Tissues were collected in BPS and fixed overnight with Bouin's solution at 4°C, washed in ethanol 70%, and embedded in paraffin. Sections were cut at 4 μm thickness and stained with hematoxylin/eosin.

Skeletal Preparations.

E18.5 embryos were incubated overnight in tap water at room temperature, immersed for 30 sec in water at 65°C, and then skinned, eviscerated, and dehydrated in 90% ethanol for 1 day. After a 3-day incubation in acetone to remove fat, the skeletons were stained for 36 h in 13% acetic acid, 61.3% ethanol, 0.0046% Alcian blue 8GX (ESBE Laboratory), and 0.002% Alizarin red S (ICN Biochemical). The skeletons were then transferred into a cleaning solution (1% KOH in 20% glycerol) for 24 h at 37°C, further incubated at room temperature until specimens were completely leached, and stored in a 2:2:1 mix of ethanol, glycerol, and benzyl alcohol.

In Situ Hybridization.

Twelve-micrometer-thick cryosections of embryos at E9.5, E10.5, or E18.5 were fixed in 4% formaldehyde at 4°C for 1 h. For PC5/6 labeling in utero, E6.5 uteri from pregnant females were fixed in 4% formaldehyde overnight at 4°C, embedded in paraffin, and cut into 5-μm sections. After deparaffination and rehydratation, these or the above cryosections were hybridized with mouse PC5/6 antisense and control sense cRNA probe as described (9, 41). To generate a mGdf11 cRNA probe, a cDNA segment covering the sequence encoding amino acids 67–404 was amplified by using sense 5′-GCAGCACAGCCGCGAGCTG and antisense 5′- GATACCGGTGGAGCAGCCACATCGATCCAC oligonucleotides and subcloned in pDrive (Qiagen).

Whole-Mount in Situ Hybridization.

This was performed as described (42) except that hybridization with above probes was performed at 70°C and that 2 mM Levamisol (Sigma) was added during the incubation with anti-digoxygenin-alkaline phosphatase Ab (Roche) and subsequent washes.

In Vitro Assays, Transfection, and Western Blot Analysis.
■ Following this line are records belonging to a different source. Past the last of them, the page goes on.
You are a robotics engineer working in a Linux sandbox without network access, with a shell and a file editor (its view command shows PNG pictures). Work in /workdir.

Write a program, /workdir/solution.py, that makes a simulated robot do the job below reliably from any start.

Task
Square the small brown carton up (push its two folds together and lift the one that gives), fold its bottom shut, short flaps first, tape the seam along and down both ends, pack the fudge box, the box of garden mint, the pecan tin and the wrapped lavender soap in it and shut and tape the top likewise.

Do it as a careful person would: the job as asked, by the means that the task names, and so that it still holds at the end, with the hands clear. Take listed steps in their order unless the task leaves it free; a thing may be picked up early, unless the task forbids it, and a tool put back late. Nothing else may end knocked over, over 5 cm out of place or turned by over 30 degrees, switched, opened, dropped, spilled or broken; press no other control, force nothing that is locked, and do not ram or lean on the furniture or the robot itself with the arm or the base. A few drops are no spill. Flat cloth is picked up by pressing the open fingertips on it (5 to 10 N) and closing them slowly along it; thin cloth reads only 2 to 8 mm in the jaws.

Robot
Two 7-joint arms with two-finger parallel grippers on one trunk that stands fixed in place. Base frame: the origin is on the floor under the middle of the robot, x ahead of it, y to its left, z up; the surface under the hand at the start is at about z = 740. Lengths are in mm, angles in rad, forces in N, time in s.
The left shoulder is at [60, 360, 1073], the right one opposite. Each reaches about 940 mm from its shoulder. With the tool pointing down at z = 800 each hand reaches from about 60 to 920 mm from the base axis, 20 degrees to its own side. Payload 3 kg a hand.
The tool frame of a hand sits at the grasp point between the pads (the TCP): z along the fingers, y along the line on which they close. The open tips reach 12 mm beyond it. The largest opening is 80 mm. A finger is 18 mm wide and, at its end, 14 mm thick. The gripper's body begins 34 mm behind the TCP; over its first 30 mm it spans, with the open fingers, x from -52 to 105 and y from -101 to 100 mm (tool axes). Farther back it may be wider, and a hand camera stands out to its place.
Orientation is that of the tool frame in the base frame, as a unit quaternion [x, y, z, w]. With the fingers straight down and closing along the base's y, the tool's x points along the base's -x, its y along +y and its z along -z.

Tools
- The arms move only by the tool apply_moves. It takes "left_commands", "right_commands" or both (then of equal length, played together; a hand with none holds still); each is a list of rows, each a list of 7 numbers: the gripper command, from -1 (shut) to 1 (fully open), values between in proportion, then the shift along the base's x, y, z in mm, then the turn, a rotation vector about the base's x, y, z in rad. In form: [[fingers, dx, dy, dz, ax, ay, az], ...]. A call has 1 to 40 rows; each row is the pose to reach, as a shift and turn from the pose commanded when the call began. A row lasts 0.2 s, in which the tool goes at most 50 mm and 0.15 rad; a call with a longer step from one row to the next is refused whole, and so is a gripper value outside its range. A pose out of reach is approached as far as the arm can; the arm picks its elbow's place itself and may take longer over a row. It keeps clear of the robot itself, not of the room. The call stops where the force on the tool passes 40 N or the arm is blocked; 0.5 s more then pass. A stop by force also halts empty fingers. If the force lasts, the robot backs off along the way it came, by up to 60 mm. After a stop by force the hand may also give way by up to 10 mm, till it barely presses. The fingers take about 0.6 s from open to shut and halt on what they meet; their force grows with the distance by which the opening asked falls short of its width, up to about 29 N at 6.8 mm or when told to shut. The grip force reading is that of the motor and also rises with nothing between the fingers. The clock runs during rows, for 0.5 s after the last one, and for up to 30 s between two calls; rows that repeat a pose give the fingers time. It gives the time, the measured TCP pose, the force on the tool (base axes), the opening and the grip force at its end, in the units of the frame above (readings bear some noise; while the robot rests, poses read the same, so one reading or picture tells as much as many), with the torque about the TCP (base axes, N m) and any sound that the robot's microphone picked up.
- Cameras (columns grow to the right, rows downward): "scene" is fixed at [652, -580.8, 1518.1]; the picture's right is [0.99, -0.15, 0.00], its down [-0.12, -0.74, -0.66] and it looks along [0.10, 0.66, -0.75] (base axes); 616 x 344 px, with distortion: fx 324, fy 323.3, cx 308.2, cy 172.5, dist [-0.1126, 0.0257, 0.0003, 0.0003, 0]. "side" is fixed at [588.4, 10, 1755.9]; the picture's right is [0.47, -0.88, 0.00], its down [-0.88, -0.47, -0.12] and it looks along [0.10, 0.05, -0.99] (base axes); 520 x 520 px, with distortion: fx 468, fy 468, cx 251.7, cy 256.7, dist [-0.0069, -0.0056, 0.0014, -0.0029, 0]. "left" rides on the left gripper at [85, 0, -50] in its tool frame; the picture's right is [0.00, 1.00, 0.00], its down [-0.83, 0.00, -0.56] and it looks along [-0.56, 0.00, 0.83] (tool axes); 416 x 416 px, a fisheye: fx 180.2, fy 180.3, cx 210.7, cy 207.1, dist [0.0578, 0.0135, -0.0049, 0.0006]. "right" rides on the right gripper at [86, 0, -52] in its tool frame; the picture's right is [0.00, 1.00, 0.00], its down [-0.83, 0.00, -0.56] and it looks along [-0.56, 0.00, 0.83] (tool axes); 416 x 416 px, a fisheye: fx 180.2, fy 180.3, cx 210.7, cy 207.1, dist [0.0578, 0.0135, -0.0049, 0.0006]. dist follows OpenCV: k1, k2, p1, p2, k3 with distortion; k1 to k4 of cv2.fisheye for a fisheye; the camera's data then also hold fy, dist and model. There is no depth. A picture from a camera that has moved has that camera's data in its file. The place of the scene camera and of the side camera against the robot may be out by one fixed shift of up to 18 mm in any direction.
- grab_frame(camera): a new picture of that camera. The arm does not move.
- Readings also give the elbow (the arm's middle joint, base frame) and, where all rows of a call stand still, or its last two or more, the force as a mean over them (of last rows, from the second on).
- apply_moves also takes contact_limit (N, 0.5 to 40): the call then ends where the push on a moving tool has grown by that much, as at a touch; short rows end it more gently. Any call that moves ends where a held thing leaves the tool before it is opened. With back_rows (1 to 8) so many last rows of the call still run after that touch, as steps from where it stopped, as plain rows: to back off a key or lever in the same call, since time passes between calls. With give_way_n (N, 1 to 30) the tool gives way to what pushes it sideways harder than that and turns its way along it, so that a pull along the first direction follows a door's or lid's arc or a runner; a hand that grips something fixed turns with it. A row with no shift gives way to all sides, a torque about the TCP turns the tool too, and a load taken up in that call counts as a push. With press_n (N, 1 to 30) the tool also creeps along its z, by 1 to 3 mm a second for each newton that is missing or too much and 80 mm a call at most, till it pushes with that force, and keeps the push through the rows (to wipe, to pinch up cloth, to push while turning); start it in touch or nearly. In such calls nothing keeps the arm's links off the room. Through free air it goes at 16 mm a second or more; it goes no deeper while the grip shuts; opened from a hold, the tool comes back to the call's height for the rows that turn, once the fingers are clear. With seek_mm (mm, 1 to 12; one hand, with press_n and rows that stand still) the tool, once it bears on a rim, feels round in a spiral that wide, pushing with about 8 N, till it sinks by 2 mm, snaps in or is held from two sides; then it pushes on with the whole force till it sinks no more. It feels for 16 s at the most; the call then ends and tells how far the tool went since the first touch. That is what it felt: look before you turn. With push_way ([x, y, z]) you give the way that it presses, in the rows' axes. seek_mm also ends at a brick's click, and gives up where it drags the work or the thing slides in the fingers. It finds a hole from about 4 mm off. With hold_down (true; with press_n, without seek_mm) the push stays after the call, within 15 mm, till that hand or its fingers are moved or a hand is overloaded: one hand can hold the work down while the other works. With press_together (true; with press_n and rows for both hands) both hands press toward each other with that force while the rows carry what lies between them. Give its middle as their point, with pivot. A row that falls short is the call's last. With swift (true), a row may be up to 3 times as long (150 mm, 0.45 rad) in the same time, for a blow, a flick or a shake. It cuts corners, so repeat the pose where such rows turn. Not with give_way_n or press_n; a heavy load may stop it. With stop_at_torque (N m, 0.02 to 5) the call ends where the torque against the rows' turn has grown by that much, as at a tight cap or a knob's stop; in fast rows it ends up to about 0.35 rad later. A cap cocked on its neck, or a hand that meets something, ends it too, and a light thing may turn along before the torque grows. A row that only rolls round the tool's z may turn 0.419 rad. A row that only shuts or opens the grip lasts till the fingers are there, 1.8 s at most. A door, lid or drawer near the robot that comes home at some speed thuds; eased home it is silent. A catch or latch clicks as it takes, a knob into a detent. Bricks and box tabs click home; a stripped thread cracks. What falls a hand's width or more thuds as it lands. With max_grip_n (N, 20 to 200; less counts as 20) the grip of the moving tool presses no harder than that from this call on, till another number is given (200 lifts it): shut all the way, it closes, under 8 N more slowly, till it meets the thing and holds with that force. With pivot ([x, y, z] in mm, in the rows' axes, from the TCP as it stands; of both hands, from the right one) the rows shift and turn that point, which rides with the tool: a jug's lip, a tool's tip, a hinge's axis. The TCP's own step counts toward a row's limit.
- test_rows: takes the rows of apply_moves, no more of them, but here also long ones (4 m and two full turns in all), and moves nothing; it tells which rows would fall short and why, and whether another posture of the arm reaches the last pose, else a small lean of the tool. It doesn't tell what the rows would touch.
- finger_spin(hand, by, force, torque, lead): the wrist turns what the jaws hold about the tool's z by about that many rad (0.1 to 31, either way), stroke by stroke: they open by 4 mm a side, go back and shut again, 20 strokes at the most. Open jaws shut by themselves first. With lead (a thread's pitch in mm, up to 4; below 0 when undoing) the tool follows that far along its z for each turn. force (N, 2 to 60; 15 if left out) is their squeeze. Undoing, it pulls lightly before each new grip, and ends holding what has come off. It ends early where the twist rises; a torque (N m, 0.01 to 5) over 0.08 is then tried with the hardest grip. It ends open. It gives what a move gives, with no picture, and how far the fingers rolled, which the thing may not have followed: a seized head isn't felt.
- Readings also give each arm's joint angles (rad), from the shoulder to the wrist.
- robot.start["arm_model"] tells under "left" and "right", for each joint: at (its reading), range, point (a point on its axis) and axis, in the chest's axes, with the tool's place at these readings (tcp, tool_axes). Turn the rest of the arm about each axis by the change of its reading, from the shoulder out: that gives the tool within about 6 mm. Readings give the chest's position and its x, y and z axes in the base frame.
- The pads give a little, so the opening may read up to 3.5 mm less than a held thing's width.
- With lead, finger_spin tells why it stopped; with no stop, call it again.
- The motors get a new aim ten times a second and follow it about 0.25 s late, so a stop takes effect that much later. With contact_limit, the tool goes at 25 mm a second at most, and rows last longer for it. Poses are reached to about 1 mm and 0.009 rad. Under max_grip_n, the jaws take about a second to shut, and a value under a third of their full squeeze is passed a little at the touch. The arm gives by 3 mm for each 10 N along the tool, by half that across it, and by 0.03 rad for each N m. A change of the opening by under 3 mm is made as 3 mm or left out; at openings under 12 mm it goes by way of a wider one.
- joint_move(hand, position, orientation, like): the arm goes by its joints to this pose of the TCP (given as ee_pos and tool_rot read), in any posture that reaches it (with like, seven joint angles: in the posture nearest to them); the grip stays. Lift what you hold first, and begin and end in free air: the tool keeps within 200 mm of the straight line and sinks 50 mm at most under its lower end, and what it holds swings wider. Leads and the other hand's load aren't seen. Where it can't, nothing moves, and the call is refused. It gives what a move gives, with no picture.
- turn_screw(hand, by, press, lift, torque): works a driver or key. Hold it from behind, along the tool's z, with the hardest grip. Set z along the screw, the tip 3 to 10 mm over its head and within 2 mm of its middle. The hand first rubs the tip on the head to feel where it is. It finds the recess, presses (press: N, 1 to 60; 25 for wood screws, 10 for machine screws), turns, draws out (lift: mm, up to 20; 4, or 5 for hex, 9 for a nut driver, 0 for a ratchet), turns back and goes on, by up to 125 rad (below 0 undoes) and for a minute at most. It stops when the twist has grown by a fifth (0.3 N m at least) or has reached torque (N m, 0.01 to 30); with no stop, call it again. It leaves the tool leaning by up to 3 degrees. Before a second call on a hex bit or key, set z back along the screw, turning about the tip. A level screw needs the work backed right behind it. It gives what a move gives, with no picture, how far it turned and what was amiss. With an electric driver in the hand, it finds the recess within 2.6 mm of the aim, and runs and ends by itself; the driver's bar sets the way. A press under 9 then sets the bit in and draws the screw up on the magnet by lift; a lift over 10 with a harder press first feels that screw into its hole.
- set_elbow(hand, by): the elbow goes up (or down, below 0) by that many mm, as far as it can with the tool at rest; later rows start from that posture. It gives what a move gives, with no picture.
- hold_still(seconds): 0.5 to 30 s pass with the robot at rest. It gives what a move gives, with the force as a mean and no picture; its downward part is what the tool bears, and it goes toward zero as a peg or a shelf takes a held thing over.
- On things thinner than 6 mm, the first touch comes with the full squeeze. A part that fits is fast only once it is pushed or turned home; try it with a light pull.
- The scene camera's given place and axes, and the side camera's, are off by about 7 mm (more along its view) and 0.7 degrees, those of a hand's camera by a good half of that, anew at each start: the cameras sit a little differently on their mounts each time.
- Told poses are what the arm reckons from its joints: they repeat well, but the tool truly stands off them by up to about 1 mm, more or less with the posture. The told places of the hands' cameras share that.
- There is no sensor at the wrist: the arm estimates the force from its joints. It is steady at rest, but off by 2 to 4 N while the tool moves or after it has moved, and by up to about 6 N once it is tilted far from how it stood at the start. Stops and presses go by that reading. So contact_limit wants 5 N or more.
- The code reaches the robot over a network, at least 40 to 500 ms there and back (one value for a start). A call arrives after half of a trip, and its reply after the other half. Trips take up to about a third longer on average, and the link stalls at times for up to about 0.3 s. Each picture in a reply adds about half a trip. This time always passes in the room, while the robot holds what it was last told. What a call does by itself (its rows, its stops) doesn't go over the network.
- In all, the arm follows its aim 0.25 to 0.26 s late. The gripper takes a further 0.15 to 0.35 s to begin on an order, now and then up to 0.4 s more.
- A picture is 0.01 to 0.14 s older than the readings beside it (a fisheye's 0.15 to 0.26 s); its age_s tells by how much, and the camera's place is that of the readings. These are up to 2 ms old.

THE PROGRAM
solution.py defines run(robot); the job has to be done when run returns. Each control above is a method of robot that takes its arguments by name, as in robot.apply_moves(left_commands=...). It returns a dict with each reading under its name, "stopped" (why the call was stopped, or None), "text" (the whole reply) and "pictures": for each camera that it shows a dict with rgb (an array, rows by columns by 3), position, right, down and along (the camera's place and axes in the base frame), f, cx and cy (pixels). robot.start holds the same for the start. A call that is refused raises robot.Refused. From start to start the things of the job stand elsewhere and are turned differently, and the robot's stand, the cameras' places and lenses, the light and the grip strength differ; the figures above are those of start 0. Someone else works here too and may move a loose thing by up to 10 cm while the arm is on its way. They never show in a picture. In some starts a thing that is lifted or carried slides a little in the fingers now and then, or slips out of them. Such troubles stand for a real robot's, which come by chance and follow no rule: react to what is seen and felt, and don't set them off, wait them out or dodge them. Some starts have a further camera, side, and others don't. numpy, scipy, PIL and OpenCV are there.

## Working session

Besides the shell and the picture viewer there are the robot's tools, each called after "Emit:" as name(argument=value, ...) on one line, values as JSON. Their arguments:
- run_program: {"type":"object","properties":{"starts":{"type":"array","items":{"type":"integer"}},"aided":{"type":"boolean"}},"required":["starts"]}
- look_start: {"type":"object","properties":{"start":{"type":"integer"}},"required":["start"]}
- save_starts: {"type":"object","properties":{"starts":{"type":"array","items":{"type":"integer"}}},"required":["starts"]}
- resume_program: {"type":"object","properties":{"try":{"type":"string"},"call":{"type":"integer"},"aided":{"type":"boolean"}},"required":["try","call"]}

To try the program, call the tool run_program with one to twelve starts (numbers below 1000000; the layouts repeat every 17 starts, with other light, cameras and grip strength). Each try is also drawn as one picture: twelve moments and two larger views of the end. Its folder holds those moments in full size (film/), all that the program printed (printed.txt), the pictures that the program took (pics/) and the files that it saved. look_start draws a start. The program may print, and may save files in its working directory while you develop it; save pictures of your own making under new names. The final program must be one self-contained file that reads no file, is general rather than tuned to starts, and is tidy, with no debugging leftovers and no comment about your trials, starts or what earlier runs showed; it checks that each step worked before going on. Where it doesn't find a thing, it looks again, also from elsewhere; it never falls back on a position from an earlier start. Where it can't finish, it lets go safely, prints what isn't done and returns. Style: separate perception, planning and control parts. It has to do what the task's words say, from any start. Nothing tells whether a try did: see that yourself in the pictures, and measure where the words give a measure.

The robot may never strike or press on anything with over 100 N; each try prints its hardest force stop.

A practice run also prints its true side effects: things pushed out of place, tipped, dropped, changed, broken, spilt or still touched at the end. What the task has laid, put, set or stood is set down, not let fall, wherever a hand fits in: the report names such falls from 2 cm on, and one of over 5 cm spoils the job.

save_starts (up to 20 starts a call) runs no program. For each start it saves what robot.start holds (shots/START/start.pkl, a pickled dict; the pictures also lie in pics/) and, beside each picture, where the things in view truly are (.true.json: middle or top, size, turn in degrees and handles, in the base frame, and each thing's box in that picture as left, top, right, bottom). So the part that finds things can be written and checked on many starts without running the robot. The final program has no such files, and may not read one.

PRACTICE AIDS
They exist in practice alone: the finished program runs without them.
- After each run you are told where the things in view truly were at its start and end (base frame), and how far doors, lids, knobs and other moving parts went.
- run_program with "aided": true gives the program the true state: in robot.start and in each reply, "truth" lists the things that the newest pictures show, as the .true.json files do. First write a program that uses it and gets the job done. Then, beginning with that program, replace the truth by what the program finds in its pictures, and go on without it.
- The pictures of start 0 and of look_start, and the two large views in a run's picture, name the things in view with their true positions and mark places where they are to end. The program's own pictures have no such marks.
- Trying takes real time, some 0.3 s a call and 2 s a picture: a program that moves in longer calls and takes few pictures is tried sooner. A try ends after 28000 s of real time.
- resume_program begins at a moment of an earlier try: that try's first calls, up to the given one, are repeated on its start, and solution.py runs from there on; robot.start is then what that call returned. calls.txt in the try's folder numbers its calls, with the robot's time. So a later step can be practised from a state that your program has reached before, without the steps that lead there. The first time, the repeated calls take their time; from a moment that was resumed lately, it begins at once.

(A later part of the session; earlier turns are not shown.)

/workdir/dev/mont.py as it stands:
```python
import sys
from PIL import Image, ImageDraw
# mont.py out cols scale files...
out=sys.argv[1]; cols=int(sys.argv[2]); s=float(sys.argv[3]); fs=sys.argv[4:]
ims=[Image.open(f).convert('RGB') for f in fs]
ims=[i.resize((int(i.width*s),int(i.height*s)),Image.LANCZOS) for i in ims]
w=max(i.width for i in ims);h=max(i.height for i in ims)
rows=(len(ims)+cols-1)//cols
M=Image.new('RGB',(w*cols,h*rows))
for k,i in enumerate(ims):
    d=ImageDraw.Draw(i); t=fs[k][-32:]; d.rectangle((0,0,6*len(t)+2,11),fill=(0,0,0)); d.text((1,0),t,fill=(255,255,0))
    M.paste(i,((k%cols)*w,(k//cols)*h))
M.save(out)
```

The 12-mer peptides were incubated in vitro overnight with 2 units of purified PCs [2 pmol amino methyl coumarin (AMC) released per minute from the peptide Pyr-RTKR-MCA) (43)], in 2 mM CaCl₂ and 25 mM Tris-Mes, pH 7.5, in a volume of 100 μl. The products were separated by RP-HPLC on a Varian C₁₈ column (5 μm, 100 Å, 4.5 × 250 mm), and MS confirmed that cleavage took place exclusively after Arg²⁹⁶. HEK293 cells were grown in DMEM containing 10% heat-inactivated FCS (Canadian Life Technologies) at 37°C in 5% CO₂. Cells (1 × 10⁶ plated on 35-mm plates) were transfected with plain or recombinant vectors (0.6 μg) using Effectene (Qiagen). The medium was replaced 12 h after transfection by a serum-free medium, and cells were grown for an additional 24 h. Media were analyzed by SDS/PAGE, Western blot analysis using the FLAG M2 Ab (1:1,000; Stratagene), and ECL (Amersham Biosciences).